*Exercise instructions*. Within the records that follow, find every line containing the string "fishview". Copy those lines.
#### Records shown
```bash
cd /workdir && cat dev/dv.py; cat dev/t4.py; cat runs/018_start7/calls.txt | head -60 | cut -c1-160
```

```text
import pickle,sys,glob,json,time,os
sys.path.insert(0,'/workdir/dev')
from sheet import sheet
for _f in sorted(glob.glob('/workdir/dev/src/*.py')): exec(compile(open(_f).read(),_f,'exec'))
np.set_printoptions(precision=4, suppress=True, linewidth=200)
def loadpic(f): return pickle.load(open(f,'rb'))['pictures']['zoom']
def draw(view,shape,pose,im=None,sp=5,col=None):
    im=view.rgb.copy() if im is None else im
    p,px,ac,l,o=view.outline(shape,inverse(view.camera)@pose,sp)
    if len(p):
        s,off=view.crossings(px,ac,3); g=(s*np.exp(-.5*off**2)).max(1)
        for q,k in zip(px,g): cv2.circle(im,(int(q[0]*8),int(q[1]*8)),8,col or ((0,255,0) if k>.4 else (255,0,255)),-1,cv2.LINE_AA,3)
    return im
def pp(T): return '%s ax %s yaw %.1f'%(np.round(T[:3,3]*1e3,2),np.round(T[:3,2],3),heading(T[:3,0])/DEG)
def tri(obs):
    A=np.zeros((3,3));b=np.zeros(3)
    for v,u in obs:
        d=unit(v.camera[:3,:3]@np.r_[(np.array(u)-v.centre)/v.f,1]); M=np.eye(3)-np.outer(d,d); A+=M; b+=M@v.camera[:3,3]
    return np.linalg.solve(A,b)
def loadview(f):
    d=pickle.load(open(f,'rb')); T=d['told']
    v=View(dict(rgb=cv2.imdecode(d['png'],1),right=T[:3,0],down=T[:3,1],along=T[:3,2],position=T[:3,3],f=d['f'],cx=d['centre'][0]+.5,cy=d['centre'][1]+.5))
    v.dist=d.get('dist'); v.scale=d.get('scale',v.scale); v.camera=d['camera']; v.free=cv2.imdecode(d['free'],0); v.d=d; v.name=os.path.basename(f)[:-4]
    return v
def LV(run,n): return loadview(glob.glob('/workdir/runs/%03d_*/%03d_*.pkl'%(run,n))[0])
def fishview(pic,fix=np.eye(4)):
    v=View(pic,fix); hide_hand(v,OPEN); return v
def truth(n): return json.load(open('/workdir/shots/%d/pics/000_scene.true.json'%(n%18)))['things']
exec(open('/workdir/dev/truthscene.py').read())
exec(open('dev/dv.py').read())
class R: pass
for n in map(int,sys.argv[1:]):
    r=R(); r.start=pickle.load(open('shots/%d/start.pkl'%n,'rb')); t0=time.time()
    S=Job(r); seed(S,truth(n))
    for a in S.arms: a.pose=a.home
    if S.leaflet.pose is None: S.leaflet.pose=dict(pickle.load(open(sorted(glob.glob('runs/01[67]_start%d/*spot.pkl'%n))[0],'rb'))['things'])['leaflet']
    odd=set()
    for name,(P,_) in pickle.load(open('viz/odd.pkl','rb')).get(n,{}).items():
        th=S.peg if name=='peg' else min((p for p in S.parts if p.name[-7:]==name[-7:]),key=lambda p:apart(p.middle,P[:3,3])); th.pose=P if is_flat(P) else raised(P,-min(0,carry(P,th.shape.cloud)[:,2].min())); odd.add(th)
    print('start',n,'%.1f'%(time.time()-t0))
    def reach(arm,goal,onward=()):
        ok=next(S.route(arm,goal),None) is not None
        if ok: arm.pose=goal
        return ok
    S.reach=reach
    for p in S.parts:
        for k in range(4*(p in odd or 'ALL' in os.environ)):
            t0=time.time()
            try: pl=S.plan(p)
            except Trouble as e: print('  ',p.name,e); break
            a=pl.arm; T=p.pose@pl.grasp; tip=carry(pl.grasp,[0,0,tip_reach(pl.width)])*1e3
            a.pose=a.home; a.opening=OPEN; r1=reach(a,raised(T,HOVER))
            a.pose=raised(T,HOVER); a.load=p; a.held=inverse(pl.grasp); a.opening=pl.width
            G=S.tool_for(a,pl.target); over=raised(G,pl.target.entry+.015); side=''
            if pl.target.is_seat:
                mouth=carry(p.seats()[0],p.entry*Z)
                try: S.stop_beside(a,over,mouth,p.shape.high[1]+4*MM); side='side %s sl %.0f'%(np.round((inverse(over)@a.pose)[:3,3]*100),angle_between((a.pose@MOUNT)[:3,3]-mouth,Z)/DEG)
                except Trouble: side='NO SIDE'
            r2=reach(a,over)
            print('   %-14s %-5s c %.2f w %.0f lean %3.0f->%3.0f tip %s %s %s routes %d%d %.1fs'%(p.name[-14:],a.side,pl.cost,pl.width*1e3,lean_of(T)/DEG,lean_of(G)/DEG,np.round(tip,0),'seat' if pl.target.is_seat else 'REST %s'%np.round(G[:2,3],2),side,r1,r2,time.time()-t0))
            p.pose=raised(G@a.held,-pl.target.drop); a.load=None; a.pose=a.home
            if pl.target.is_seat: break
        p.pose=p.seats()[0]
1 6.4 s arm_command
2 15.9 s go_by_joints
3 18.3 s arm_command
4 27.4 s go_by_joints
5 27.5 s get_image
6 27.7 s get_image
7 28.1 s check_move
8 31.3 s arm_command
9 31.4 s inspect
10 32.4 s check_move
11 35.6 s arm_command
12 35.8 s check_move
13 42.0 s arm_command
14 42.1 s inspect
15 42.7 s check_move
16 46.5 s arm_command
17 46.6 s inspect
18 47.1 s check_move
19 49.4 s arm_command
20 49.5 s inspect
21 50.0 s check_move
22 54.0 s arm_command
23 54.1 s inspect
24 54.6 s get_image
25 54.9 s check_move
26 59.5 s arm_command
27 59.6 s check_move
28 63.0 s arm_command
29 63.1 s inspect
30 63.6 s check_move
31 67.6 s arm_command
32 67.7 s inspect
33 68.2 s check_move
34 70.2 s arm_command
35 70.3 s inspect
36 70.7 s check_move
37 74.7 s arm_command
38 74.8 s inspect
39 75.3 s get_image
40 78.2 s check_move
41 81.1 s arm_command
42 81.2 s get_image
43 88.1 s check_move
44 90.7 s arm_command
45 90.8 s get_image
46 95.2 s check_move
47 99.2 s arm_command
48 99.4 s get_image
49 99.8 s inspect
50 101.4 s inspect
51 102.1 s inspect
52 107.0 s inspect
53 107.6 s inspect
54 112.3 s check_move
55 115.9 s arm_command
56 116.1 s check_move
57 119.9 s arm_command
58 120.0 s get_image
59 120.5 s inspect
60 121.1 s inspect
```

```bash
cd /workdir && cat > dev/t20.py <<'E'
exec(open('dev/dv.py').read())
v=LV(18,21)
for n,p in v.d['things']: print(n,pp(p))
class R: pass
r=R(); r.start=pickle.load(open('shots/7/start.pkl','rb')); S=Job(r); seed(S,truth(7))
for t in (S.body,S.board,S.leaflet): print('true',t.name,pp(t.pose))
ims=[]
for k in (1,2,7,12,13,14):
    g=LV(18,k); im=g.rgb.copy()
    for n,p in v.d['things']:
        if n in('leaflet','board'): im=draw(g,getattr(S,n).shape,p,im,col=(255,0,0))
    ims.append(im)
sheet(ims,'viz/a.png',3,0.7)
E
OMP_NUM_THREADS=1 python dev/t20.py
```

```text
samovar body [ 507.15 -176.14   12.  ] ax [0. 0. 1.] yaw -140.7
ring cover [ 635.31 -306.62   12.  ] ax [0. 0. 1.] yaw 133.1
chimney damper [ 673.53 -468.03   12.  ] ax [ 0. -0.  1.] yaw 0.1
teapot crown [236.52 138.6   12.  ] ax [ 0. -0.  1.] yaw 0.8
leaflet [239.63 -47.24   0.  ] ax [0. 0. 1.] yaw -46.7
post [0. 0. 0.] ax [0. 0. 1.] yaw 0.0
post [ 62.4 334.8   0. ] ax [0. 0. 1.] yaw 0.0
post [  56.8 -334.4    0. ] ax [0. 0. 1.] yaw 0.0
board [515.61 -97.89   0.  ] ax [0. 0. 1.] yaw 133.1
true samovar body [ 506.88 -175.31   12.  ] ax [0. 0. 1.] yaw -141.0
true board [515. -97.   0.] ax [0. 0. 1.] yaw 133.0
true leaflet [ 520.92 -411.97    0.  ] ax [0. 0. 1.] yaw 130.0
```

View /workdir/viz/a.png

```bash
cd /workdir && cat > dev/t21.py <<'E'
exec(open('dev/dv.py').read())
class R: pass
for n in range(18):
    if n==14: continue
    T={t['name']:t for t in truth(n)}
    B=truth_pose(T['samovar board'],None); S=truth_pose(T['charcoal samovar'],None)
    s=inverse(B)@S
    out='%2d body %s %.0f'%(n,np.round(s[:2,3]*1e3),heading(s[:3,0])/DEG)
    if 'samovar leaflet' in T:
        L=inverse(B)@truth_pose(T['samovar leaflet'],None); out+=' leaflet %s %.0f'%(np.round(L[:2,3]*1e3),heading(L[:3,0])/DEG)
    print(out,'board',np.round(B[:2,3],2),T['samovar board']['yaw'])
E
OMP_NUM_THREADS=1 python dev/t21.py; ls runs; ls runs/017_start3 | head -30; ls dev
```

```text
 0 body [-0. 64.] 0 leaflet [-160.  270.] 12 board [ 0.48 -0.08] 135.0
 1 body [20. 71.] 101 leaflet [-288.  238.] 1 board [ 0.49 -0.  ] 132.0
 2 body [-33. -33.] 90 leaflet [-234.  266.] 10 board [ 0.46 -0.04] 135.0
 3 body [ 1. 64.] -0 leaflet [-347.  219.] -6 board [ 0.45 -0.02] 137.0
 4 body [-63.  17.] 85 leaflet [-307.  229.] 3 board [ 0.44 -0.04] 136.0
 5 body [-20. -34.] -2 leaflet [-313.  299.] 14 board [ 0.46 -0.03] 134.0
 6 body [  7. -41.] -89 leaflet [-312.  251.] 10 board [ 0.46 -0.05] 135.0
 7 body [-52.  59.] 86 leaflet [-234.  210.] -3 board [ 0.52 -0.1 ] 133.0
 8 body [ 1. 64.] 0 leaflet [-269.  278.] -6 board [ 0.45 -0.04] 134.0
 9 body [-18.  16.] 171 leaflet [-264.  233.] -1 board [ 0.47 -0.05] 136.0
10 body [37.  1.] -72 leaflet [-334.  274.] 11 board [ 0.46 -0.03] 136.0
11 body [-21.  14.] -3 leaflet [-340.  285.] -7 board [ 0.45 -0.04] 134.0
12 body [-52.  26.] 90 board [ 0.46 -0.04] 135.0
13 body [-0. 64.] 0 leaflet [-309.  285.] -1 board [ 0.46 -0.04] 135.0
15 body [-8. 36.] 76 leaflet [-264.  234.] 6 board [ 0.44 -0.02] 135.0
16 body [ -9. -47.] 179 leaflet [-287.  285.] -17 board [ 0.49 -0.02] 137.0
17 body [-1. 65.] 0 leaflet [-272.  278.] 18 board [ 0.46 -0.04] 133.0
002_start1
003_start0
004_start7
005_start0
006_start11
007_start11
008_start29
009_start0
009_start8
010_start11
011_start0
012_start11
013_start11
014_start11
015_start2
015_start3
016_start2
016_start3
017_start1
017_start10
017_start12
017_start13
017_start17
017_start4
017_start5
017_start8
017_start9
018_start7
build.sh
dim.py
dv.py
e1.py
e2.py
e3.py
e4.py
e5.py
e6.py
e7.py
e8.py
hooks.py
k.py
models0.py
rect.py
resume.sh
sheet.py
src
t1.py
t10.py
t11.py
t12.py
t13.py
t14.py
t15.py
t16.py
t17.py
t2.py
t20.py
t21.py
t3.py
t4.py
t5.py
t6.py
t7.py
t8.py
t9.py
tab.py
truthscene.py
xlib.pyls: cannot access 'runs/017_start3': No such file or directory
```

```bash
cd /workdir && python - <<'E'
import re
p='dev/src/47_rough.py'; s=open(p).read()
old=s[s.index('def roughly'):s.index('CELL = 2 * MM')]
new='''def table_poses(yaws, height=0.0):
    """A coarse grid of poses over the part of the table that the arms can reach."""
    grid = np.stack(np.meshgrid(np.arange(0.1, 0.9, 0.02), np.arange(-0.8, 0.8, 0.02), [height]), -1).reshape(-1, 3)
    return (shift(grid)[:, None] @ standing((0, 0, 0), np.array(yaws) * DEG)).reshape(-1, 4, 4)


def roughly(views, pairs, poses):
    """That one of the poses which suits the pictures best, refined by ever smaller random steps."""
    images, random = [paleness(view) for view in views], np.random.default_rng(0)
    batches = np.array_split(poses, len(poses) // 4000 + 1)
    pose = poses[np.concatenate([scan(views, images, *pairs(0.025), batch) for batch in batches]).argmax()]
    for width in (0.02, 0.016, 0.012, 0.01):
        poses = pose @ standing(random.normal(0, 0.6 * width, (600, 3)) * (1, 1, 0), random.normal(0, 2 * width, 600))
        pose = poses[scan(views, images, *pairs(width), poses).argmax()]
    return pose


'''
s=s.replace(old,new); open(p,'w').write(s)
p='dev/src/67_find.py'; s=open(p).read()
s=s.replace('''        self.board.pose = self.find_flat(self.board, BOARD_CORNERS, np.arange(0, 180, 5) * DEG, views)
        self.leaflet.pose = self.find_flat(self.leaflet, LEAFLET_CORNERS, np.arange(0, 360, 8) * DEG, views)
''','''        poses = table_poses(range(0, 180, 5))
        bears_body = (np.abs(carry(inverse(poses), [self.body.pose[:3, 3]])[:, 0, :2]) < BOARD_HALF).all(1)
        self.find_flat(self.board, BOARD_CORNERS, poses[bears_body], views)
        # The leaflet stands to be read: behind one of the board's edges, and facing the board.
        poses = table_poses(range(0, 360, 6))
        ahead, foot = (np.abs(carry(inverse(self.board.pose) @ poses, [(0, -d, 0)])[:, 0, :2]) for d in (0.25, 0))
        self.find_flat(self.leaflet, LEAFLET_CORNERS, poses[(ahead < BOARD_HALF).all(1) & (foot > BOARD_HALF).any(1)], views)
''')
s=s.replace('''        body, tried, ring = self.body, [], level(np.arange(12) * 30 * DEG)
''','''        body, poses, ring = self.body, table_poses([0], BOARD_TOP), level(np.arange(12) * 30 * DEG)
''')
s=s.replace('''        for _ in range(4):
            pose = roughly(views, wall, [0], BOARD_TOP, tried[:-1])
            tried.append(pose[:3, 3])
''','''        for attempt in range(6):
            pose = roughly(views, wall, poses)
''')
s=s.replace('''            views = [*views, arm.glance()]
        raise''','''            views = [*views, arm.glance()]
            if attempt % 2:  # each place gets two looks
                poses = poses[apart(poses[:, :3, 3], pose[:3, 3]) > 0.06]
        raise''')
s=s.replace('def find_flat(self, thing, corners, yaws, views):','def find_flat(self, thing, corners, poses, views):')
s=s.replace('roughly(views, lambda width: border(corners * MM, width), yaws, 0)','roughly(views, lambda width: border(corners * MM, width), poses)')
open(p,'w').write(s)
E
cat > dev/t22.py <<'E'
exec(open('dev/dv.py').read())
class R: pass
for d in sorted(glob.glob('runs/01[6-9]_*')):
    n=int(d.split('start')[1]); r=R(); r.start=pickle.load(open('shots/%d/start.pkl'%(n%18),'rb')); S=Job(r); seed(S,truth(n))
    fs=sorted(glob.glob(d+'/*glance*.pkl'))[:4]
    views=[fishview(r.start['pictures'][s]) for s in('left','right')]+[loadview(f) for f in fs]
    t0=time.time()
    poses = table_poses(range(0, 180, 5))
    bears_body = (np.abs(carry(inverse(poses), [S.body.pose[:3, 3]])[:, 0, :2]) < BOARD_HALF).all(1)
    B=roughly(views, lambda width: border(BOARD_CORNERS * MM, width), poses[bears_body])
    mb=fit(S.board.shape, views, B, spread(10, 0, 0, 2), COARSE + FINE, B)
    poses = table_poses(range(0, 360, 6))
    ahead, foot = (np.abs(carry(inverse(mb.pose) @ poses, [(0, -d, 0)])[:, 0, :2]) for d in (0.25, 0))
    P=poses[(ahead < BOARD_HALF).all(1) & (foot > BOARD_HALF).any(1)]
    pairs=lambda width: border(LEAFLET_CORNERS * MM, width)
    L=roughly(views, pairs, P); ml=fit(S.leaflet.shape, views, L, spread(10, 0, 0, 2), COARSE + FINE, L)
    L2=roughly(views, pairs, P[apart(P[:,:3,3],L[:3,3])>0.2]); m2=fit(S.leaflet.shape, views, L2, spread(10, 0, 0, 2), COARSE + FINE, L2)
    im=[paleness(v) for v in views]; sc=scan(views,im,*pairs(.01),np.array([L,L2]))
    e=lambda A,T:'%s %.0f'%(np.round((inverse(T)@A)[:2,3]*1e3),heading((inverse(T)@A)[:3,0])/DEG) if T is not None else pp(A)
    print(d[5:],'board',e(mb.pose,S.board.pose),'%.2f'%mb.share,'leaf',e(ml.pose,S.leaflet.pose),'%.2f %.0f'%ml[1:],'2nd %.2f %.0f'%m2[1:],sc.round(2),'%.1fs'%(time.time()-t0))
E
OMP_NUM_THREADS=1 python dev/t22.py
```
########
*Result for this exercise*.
def fishview(pic,fix=np.eye(4)):
    views=[fishview(r.start['pictures'][s]) for s in('left','right')]+[loadview(f) for f in fs]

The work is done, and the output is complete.